In ruling it concluded:

“The court finds that the City is liable for disability discrimination based on adverse employment action. In May 2003, it maintained several permanent “light duty” assignments and filled the assignment with sworn officers whose disabilities prevented them from performing the otherwise essential functions of a sworn police officer. The City placed Plaintiff into one of these assignments. Although Plaintiff was able to perform the essential functions of this “light duty” assignment, Plaintiff’s supervisors decided to “send him home” after learning, from the City’s worker’s compensation administrator, that he was “100% disabled.” The City’s decision to send him home was an adverse employment action based on discriminatory criteria. At trial, the City failed to prove any legitimate nondiscriminatory basis for terminating his employment, and is therefore liable for discrimination.
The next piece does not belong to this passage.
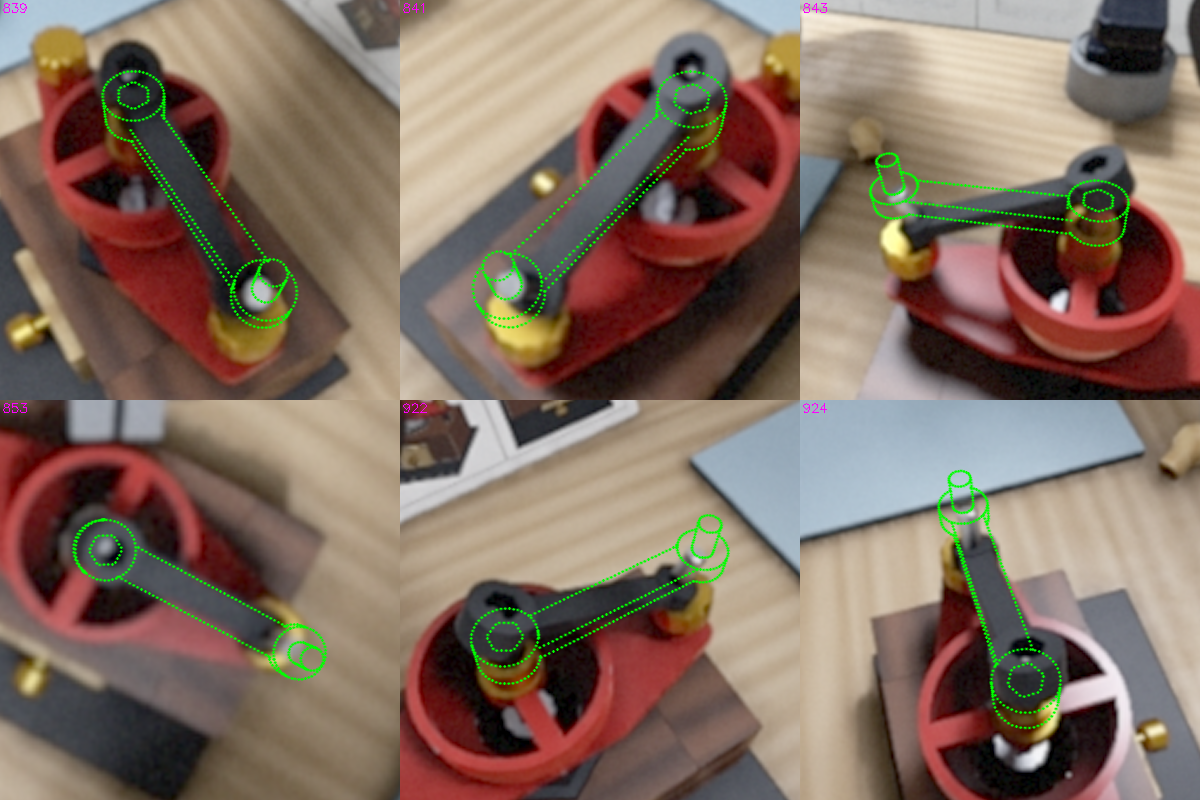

“The court also finds that the City is liable for failure to engage in an interactive process or to otherwise accommodate Plaintiff’s disability. After years of workers compensation litigation, the City had extensive knowledge about Plaintiff’s past disabilities. The City’s decision to bring him back to work notwithstanding its pre-existing knowledge of his disabilities was sufficient to shift the burden of proof and require the City to demonstrate that it engaged in meaningful dialogue with Plaintiff and made reasonable accommodations. Instead of engaging in a dialogue, the City summarily instructed him to leave the workplace and is therefore liable.”

Employer Lesson: Remember, The ADA and often FMLA run concurrently with Work Comp return to work issues. The failure reasonably to accommodate a disability the question is whether the employee can perform the essential functions of the position to which reassignment is sought, rather than the essential functions of the existing position.